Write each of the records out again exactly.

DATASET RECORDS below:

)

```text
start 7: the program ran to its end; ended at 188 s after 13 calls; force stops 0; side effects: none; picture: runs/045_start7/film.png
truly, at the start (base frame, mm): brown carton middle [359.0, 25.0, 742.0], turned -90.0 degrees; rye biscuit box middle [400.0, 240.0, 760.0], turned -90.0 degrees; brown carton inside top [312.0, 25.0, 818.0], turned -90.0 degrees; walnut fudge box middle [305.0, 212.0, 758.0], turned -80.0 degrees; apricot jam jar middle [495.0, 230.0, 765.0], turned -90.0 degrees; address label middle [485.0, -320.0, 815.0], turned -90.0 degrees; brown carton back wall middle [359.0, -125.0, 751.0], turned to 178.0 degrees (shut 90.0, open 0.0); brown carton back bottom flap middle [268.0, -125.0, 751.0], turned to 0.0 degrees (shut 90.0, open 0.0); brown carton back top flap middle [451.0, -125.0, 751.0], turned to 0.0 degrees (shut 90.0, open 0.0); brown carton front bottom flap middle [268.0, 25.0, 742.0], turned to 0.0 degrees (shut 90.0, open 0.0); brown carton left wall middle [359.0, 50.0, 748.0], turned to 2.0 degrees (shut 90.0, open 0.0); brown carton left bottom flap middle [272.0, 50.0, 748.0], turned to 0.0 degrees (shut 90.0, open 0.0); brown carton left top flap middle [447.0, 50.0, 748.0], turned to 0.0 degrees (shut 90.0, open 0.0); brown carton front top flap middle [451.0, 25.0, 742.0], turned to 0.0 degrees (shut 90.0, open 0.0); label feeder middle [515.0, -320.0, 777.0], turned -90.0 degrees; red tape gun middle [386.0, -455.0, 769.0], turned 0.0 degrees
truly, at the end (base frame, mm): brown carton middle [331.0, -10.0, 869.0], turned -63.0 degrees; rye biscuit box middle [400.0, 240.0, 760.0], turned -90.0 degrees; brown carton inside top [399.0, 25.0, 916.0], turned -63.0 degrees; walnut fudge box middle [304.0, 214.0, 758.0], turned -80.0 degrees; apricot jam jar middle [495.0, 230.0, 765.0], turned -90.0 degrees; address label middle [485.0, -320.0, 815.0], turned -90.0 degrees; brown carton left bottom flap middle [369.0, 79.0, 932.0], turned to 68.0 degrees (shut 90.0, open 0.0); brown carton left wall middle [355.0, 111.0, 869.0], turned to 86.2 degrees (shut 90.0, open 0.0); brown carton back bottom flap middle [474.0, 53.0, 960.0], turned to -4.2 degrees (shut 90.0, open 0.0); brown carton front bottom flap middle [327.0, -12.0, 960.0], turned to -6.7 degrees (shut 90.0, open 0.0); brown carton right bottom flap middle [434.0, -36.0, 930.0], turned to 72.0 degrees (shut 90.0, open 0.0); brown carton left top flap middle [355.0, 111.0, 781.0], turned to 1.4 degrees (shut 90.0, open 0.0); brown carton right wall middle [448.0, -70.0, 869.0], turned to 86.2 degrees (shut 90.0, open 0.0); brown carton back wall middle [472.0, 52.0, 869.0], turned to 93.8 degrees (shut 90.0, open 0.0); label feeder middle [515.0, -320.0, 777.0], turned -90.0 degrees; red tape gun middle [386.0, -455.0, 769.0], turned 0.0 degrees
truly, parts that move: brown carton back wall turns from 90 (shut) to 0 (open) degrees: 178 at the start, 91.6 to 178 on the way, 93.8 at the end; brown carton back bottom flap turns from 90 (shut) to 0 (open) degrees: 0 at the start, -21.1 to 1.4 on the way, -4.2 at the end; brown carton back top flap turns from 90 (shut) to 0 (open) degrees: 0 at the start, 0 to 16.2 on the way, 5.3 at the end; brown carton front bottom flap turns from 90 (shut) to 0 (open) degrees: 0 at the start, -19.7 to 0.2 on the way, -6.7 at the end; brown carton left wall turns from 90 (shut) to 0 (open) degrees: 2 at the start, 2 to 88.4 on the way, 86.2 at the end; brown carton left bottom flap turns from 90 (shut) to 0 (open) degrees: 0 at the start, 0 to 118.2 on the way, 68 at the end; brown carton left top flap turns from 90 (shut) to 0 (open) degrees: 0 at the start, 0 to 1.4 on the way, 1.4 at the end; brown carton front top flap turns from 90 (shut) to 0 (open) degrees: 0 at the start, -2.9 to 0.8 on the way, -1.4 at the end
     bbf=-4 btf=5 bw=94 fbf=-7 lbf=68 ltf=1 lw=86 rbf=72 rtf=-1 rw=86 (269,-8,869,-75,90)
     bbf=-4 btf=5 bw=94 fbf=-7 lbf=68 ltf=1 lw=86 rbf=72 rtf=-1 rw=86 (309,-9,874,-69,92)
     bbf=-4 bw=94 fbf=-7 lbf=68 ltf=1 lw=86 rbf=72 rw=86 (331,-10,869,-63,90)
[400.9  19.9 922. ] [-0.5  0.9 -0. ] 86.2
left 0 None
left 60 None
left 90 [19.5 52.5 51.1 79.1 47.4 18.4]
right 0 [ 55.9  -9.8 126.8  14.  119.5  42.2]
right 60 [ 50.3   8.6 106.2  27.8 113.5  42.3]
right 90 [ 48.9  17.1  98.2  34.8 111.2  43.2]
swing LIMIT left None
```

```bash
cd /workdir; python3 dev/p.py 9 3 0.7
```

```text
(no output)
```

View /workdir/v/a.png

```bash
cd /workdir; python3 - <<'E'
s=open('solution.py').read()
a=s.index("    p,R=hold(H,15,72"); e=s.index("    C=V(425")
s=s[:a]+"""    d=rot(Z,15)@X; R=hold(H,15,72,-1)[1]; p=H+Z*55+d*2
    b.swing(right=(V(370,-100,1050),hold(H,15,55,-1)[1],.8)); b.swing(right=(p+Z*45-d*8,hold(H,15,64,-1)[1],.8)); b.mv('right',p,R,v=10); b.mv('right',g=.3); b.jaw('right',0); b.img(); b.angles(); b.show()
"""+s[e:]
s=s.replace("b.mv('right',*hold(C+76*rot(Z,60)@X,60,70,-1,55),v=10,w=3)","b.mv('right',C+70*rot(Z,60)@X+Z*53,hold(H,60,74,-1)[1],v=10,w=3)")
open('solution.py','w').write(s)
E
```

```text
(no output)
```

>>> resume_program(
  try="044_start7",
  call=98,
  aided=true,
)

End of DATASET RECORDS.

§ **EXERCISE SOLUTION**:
)

```text
start 7: the program ran to its end; ended at 188 s after 13 calls; force stops 0; side effects: none; picture: runs/045_start7/film.png
truly, at the start (base frame, mm): brown carton middle [359.0, 25.0, 742.0], turned -90.0 degrees; rye biscuit box middle [400.0, 240.0, 760.0], turned -90.0 degrees; brown carton inside top [312.0, 25.0, 818.0], turned -90.0 degrees; walnut fudge box middle [305.0, 212.0, 758.0], turned -80.0 degrees; apricot jam jar middle [495.0, 230.0, 765.0], turned -90.0 degrees; address label middle [485.0, -320.0, 815.0], turned -90.0 degrees; brown carton back wall middle [359.0, -125.0, 751.0], turned to 178.0 degrees (shut 90.0, open 0.0); brown carton back bottom flap middle [268.0, -125.0, 751.0], turned to 0.0 degrees (shut 90.0, open 0.0); brown carton back top flap middle [451.0, -125.0, 751.0], turned to 0.0 degrees (shut 90.0, open 0.0); brown carton front bottom flap middle [268.0, 25.0, 742.0], turned to 0.0 degrees (shut 90.0, open 0.0); brown carton left wall middle [359.0, 50.0, 748.0], turned to 2.0 degrees (shut 90.0, open 0.0); brown carton left bottom flap middle [272.0, 50.0, 748.0], turned to 0.0 degrees (shut 90.0, open 0.0); brown carton left top flap middle [447.0, 50.0, 748.0], turned to 0.0 degrees (shut 90.0, open 0.0); brown carton front top flap middle [451.0, 25.0, 742.0], turned to 0.0 degrees (shut 90.0, open 0.0); label feeder middle [515.0, -320.0, 777.0], turned -90.0 degrees; red tape gun middle [386.0, -455.0, 769.0], turned 0.0 degrees
truly, at the end (base frame, mm): brown carton middle [331.0, -10.0, 869.0], turned -63.0 degrees; rye biscuit box middle [400.0, 240.0, 760.0], turned -90.0 degrees; brown carton inside top [399.0, 25.0, 916.0], turned -63.0 degrees; walnut fudge box middle [304.0, 214.0, 758.0], turned -80.0 degrees; apricot jam jar middle [495.0, 230.0, 765.0], turned -90.0 degrees; address label middle [485.0, -320.0, 815.0], turned -90.0 degrees; brown carton left bottom flap middle [369.0, 79.0, 932.0], turned to 68.0 degrees (shut 90.0, open 0.0); brown carton left wall middle [355.0, 111.0, 869.0], turned to 86.2 degrees (shut 90.0, open 0.0); brown carton back bottom flap middle [474.0, 53.0, 960.0], turned to -4.2 degrees (shut 90.0, open 0.0); brown carton front bottom flap middle [327.0, -12.0, 960.0], turned to -6.7 degrees (shut 90.0, open 0.0); brown carton right bottom flap middle [434.0, -36.0, 930.0], turned to 72.0 degrees (shut 90.0, open 0.0); brown carton left top flap middle [355.0, 111.0, 781.0], turned to 1.4 degrees (shut 90.0, open 0.0); brown carton right wall middle [448.0, -70.0, 869.0], turned to 86.2 degrees (shut 90.0, open 0.0); brown carton back wall middle [472.0, 52.0, 869.0], turned to 93.8 degrees (shut 90.0, open 0.0); label feeder middle [515.0, -320.0, 777.0], turned -90.0 degrees; red tape gun middle [386.0, -455.0, 769.0], turned 0.0 degrees
truly, parts that move: brown carton back wall turns from 90 (shut) to 0 (open) degrees: 178 at the start, 91.6 to 178 on the way, 93.8 at the end; brown carton back bottom flap turns from 90 (shut) to 0 (open) degrees: 0 at the start, -21.1 to 1.4 on the way, -4.2 at the end; brown carton back top flap turns from 90 (shut) to 0 (open) degrees: 0 at the start, 0 to 16.2 on the way, 5.3 at the end; brown carton front bottom flap turns from 90 (shut) to 0 (open) degrees: 0 at the start, -19.7 to 0.2 on the way, -6.7 at the end; brown carton left wall turns from 90 (shut) to 0 (open) degrees: 2 at the start, 2 to 88.4 on the way, 86.2 at the end; brown carton left bottom flap turns from 90 (shut) to 0 (open) degrees: 0 at the start, 0 to 118.2 on the way, 68 at the end; brown carton left top flap turns from 90 (shut) to 0 (open) degrees: 0 at the start, 0 to 1.4 on the way, 1.4 at the end; brown carton front top flap turns from 90 (shut) to 0 (open) degrees: 0 at the start, -2.9 to 0.8 on the way, -1.4 at the end
     bbf=-4 btf=5 bw=94 fbf=-7 lbf=68 ltf=1 lw=86 rbf=72 rtf=-1 rw=86 (269,-8,869,-75,90)
     bbf=-4 btf=5 bw=94 fbf=-7 lbf=68 ltf=1 lw=86 rbf=72 rtf=-1 rw=86 (309,-9,874,-69,92)
     bbf=-4 bw=94 fbf=-7 lbf=68 ltf=1 lw=86 rbf=72 rw=86 (331,-10,869,-63,90)
[400.9  19.9 922. ] [-0.5  0.9 -0. ] 86.2
left 0 None
left 60 None
left 90 [19.5 52.5 51.1 79.1 47.4 18.4]
right 0 [ 55.9  -9.8 126.8  14.  119.5  42.2]
right 60 [ 50.3   8.6 106.2  27.8 113.5  42.3]
right 90 [ 48.9  17.1  98.2  34.8 111.2  43.2]
swing LIMIT left None
```

```bash
cd /workdir; python3 dev/p.py 9 3 0.7
```

```text
(no output)
```

View /workdir/v/a.png

```bash
cd /workdir; python3 - <<'E'
s=open('solution.py').read()
a=s.index("    p,R=hold(H,15,72"); e=s.index("    C=V(425")
s=s[:a]+"""    d=rot(Z,15)@X; R=hold(H,15,72,-1)[1]; p=H+Z*55+d*2
    b.swing(right=(V(370,-100,1050),hold(H,15,55,-1)[1],.8)); b.swing(right=(p+Z*45-d*8,hold(H,15,64,-1)[1],.8)); b.mv('right',p,R,v=10); b.mv('right',g=.3); b.jaw('right',0); b.img(); b.angles(); b.show()
"""+s[e:]
s=s.replace("b.mv('right',*hold(C+76*rot(Z,60)@X,60,70,-1,55),v=10,w=3)","b.mv('right',C+70*rot(Z,60)@X+Z*53,hold(H,60,74,-1)[1],v=10,w=3)")
open('solution.py','w').write(s)
E
```

```text
(no output)
```

>>> resume_program(
  try="044_start7",
  call=98,
  aided=true,
)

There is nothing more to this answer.